Impedance-based state estimation of lithium-ion batteries

This thesis can be divided into two interconnecting sections. The first section is  centered on the development of an internal temperature (IT) and state of health (SoH) estimator for lithium-ion batteries (LIB) through the use of online electrochemical  impedance spectroscopy (EIS) measurements. Correlation analysis on the relationship  between sensitive impedance variables and battery state parameters was also performed  and the strength of this relationship quantified. The second section focuses on the electrochemical performance of the nanostructured Li-alloying materials silicon (Si) and  germanium (Ge) nanowires (NW) for next-generation LIBs. EIS is used throughout in  order to gain insights into the electrochemical properties of the novel materials. Chapters  are arranged as research articles, each with an introductory summary.  
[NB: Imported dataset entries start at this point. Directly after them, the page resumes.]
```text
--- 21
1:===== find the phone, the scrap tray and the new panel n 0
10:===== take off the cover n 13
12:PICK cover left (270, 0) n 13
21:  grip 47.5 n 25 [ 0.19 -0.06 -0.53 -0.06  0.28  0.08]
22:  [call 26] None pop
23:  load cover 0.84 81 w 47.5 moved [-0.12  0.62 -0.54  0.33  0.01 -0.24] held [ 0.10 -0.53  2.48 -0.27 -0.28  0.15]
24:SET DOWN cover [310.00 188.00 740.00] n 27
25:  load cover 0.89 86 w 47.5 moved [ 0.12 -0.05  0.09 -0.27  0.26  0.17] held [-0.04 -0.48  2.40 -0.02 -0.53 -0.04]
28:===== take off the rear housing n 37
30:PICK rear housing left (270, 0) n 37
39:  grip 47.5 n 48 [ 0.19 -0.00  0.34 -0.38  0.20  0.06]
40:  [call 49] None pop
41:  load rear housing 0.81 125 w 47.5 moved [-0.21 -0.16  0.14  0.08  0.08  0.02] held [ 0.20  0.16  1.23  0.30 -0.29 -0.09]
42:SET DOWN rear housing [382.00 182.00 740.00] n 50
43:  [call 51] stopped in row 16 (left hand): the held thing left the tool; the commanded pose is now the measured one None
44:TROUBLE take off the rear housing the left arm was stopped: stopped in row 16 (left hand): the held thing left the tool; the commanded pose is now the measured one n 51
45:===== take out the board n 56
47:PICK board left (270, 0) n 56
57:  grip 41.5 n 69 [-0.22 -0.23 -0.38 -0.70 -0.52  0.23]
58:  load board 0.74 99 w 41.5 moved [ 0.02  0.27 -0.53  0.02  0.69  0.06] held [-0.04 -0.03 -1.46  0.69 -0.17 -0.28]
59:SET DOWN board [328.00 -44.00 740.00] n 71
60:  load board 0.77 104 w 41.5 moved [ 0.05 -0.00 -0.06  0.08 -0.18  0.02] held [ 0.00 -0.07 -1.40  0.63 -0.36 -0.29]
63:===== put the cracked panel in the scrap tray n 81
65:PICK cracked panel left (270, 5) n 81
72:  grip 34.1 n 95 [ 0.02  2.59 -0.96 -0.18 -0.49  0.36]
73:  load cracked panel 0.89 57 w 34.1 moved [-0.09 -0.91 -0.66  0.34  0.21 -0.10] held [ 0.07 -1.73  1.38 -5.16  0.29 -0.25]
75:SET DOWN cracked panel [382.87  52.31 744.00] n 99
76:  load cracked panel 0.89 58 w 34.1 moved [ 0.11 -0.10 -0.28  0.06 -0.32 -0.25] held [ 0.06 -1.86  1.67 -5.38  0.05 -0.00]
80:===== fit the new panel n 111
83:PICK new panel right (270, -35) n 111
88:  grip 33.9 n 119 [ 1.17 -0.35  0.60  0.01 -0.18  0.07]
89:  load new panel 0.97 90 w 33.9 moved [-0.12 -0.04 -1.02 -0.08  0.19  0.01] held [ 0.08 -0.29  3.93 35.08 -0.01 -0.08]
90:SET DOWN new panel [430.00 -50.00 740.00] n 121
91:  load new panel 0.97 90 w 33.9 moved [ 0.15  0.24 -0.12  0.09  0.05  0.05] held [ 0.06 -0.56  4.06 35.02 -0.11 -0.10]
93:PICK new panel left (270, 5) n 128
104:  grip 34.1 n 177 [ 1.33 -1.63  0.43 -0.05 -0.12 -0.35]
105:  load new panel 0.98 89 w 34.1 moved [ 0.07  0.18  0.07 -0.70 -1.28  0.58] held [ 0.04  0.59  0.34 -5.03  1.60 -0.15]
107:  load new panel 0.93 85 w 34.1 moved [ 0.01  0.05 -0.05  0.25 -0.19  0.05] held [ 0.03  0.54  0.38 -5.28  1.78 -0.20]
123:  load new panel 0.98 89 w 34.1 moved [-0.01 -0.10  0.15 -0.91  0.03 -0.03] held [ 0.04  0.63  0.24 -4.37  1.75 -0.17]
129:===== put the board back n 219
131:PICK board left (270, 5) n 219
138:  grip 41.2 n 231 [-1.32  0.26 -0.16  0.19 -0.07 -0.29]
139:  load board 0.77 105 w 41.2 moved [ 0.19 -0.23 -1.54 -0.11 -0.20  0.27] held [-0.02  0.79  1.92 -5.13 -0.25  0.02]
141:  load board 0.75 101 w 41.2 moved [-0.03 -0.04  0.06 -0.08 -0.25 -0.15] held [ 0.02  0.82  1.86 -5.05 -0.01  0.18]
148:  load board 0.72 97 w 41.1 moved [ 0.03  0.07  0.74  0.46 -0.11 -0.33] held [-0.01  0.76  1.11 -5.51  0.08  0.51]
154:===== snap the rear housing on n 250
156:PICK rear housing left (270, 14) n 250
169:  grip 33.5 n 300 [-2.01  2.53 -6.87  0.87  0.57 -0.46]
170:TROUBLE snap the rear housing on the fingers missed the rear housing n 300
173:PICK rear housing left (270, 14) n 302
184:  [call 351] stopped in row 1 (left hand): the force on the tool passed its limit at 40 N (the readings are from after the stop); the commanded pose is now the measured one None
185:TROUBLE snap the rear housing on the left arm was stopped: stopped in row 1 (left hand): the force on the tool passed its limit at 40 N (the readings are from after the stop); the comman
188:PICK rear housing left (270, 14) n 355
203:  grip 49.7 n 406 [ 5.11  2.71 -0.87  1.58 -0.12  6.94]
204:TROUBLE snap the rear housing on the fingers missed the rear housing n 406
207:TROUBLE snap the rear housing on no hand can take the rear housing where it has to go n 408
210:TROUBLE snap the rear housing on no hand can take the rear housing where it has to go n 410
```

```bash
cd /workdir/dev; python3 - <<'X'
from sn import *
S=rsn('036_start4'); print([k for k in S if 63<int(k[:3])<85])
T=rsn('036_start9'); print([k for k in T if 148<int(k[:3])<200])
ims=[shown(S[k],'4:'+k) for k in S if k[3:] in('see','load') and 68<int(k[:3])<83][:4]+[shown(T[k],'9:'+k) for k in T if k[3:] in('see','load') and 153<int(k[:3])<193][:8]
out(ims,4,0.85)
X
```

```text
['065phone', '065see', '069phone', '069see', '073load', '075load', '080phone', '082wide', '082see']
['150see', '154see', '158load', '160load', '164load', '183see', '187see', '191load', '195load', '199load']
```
Chapter 3 describes the development of a novel LIB IT estimator using EIS. The  proposed model used a single frequency impedance point, which displayed high  sensitivity to changes in temperature while simultaneously showing low dependence to  the change in state of charge (SoC) and SoH. The model was able to accurately estimate  the internal temperature of commercial LIBs, over the temperature range 10 °C to 55 °C,  achieving an average RMSE of 1.41 °C across 9 data sets. Chapter 4 describes the  development of a SoH estimation model for LIBs. Similar to the previous chapter, the  impedance at a single frequency is used to relate the fade in capacity to the increase in  impedance as the battery aged. The model successfully estimated the capacity of 6  commercial batteries over 300 cycles, with an RMSE of 0.0064 Ah achieved between  actual and estimated capacities. In chapter 5, sensitivity correlation analysis is performed  to identify and quantify the dependence of various equivalent circuit elements and  frequencies to the vital battery parameters of SoC, SoH and IT. Each parameter  demonstrated high sensitivity to particular frequency ranges and parts of impedance, thus  validating the intrinsic relationship each parameter has with impedance. Chapter 6 details  the electrochemical behaviour of graphite (Gr), Si NW and Ge NW electrodes over a  wide range of parameters including temperature, ageing and SoC. It was found that the nanostructured nature of Si NWs and Ge NWs dramatically improved their low  temperature performance compared to micro-sized Gr. The fracturing and regrowth of the  SEI layer during lithiation/delithiation was monitored using the charge transfer resistance  acquired via EIS. Much larger variations in charge transfer resistance were observed as a function of SoC for Si NW and Ge NW electrodes, which was a result of the cracking and  reformation of the solid electrolyte interface (SEI) layer caused by large volume changes during lithiation and delithiation. In chapter 7, the effect of cell configuration on the  performance of Si NW, Si NW:Gr composite and Gr electrodes was explored. The effect  of separator paper, electrolyte, additives and electrochemical test procedures were  assessed. It was shown that the variation in cell design had a major effect on the rate and  cycle performance of each material, demonstrating the key role of each component on the  overall cell performance.